Powrót Conora McGregora do oktagonu był zaplanowany na 29 czerwca bieżącego roku. Irlandczyk miał wystąpić w walce wieczoru UFC 303 w Las Vegas.
35-latek został zestawiony z zajmującym szóste miejsce w rankingu dywizji lekkiej, Michaelem Chandlerem. Starcie miało odbyć się w limicie kategorii półśredniej do 77,1 kg.
Kilka dni temu występ McGregora został odwołany, o czym pisaliśmy TUTAJ. Irlandczyk wycofał się z pojedynku z powodu kontuzji.
Fighter nabawił się urazu podczas treningu.

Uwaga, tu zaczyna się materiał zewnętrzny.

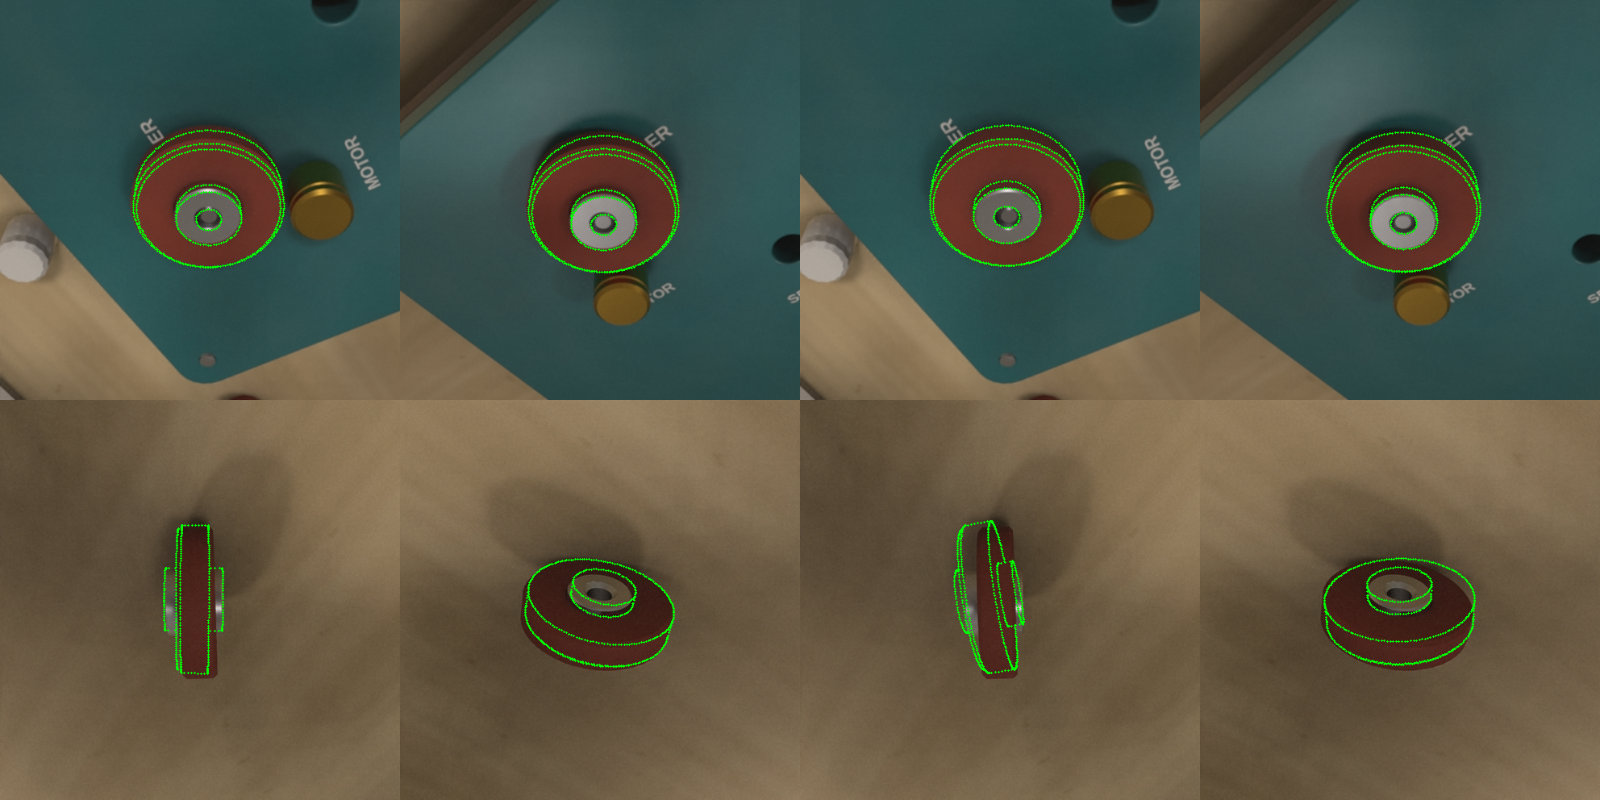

W jego trakcie po trafieniu klubowego kolegi w łokieć doznał złamania jednego z palców u stopy.
McGregor opowiedział o szczegółach swoich problemów podczas rozmowy z Severe MMA. W trakcie wywiadu zdradził, że napotyka trudności w codziennym funkcjonowaniu.
- Jestem w trakcie rekonwalescencji, mijają trzy tygodnie od kontuzji palca. (...) Chodzę w klapkach, na szczęście nie są one złe, są wystarczająco wygodne. Mimo to, nie mogę jeszcze założyć buta. Co miałem zrobić? Wyjść na konferencję na boso? Włożyłem stopę do buta i pomyślałem, że nie dam rady - mówił McGregor.
Starcie McGregora z Chandlerem prawdopodobnie odbędzie się w późniejszym terminie. W kuluarach mówi się, że do konfrontacji dojdzie w sierpniu lub wrześniu bieżącego roku.